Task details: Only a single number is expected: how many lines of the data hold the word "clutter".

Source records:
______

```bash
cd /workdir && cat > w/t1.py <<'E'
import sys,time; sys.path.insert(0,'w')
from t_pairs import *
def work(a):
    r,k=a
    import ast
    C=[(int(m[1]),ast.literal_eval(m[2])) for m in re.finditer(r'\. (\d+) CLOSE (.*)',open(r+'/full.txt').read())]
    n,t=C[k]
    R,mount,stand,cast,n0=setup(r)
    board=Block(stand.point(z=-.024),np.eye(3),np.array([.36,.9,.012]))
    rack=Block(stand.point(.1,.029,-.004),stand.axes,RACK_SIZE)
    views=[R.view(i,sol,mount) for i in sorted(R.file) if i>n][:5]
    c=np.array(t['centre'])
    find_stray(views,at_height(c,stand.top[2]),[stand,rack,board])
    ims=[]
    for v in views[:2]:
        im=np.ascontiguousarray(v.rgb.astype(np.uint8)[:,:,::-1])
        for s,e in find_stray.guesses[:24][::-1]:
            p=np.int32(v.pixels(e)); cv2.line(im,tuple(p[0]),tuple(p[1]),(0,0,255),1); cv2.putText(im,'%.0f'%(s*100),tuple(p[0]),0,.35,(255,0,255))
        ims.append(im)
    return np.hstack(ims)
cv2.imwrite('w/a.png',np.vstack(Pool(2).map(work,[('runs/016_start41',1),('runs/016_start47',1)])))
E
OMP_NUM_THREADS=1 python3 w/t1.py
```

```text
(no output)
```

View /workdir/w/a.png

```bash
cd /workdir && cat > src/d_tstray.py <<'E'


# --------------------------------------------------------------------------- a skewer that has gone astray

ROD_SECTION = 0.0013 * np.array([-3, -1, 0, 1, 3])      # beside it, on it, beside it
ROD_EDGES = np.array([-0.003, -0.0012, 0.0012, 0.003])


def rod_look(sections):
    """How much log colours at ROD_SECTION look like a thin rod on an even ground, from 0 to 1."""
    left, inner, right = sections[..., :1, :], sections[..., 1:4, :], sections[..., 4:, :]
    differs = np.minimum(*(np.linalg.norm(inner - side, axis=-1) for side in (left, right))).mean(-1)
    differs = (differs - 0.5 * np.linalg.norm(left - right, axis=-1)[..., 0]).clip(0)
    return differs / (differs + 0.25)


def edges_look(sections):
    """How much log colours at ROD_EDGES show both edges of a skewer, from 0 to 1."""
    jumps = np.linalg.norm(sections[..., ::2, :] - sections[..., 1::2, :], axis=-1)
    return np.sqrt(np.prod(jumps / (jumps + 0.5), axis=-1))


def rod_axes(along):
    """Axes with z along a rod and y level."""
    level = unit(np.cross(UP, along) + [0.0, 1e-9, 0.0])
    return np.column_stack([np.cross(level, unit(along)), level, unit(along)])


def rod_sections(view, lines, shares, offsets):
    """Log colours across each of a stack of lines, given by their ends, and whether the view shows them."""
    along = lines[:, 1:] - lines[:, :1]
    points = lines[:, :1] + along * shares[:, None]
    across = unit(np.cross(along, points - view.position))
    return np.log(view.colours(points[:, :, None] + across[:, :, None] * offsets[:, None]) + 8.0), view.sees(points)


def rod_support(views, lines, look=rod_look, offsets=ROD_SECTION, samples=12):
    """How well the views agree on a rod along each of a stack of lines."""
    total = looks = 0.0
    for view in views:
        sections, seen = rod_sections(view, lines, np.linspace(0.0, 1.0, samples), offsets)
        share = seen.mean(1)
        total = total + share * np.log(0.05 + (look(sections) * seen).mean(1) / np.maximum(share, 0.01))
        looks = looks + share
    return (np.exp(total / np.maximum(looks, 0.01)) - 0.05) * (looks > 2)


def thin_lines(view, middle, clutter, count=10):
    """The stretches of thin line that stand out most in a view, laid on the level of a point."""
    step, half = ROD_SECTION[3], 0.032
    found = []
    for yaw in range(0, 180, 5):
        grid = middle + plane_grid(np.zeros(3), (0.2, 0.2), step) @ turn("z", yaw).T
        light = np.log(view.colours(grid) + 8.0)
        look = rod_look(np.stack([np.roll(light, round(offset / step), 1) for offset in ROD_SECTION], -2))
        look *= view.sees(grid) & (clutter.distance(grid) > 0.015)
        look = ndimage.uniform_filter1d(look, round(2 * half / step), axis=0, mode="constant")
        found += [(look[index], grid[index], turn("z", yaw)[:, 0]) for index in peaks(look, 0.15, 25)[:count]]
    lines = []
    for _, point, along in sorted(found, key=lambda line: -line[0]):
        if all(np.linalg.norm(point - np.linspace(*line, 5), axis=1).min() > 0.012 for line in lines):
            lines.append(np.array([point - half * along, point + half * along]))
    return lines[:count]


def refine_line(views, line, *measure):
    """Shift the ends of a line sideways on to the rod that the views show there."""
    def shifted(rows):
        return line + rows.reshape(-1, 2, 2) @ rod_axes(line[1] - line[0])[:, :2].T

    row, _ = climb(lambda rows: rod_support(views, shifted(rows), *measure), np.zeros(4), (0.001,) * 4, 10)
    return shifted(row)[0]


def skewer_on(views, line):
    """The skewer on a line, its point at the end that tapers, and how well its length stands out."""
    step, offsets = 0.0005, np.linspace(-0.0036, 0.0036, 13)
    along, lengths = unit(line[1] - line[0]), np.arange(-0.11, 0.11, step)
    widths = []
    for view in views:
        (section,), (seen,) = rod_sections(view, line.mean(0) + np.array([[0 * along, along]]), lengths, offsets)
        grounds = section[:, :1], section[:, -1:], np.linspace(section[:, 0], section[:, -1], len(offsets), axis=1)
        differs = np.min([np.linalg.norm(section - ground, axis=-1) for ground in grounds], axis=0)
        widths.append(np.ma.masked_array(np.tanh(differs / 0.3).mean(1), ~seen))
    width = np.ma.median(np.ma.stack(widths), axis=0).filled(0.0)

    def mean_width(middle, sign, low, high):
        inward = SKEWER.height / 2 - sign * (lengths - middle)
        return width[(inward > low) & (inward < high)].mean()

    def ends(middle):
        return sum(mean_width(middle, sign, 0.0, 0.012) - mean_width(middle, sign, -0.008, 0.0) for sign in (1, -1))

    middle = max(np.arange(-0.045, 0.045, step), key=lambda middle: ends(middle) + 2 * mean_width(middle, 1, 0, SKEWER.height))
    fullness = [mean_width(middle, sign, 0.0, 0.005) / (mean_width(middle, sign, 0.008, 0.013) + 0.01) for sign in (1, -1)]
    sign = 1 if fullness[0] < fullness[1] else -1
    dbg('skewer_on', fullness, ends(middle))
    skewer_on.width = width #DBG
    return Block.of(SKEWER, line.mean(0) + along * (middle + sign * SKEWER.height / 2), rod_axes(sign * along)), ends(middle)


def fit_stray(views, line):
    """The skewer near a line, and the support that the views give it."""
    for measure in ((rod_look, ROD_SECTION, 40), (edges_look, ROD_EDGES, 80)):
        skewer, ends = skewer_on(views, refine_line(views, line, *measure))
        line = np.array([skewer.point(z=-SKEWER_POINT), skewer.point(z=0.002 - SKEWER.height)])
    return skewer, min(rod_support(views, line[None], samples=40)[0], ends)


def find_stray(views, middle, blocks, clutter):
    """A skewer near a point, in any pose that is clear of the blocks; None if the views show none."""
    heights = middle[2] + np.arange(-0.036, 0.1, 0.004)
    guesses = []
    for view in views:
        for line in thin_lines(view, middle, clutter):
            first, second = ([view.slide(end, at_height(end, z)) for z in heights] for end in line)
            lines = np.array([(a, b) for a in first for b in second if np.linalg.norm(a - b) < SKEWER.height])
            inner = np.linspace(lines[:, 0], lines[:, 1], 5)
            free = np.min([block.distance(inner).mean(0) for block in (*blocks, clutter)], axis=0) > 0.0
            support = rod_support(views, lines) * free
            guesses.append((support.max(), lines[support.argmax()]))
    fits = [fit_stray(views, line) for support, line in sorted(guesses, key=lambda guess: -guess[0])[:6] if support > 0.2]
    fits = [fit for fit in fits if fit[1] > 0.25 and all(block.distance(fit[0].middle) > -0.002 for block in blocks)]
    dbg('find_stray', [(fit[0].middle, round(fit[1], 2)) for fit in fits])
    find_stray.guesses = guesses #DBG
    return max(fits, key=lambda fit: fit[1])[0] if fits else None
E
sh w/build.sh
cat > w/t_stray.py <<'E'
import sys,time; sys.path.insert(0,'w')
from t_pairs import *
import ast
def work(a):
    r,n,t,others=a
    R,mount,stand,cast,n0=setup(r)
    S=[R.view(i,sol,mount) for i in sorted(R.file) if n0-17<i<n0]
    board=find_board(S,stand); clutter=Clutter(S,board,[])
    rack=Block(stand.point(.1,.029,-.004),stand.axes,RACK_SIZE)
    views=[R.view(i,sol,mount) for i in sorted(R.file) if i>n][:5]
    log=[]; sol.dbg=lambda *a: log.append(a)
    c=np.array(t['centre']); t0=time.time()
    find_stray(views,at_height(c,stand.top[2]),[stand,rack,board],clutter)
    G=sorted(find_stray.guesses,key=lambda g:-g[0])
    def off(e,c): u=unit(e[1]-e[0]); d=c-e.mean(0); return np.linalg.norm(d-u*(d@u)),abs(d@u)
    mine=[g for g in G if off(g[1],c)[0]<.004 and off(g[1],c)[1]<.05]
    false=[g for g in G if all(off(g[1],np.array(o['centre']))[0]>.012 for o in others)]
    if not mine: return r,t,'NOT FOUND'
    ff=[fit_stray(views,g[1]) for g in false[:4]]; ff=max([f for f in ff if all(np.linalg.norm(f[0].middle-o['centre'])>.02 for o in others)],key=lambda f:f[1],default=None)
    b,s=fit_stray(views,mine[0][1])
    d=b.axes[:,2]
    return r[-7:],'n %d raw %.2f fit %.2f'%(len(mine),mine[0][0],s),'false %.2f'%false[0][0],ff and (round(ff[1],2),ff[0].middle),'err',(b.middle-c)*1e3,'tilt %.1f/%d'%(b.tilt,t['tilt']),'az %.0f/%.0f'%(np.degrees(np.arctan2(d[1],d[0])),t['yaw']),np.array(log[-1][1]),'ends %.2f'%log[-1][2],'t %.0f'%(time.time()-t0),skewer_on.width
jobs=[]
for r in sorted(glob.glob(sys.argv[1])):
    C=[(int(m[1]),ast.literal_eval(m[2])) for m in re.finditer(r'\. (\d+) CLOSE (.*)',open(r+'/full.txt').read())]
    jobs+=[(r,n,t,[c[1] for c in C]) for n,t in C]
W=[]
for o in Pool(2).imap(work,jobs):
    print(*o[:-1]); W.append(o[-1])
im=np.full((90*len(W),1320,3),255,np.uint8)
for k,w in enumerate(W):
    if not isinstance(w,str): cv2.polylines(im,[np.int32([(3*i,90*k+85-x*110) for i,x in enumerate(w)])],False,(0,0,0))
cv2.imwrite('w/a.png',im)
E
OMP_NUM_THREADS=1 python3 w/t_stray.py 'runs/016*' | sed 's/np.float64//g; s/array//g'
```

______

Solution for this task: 7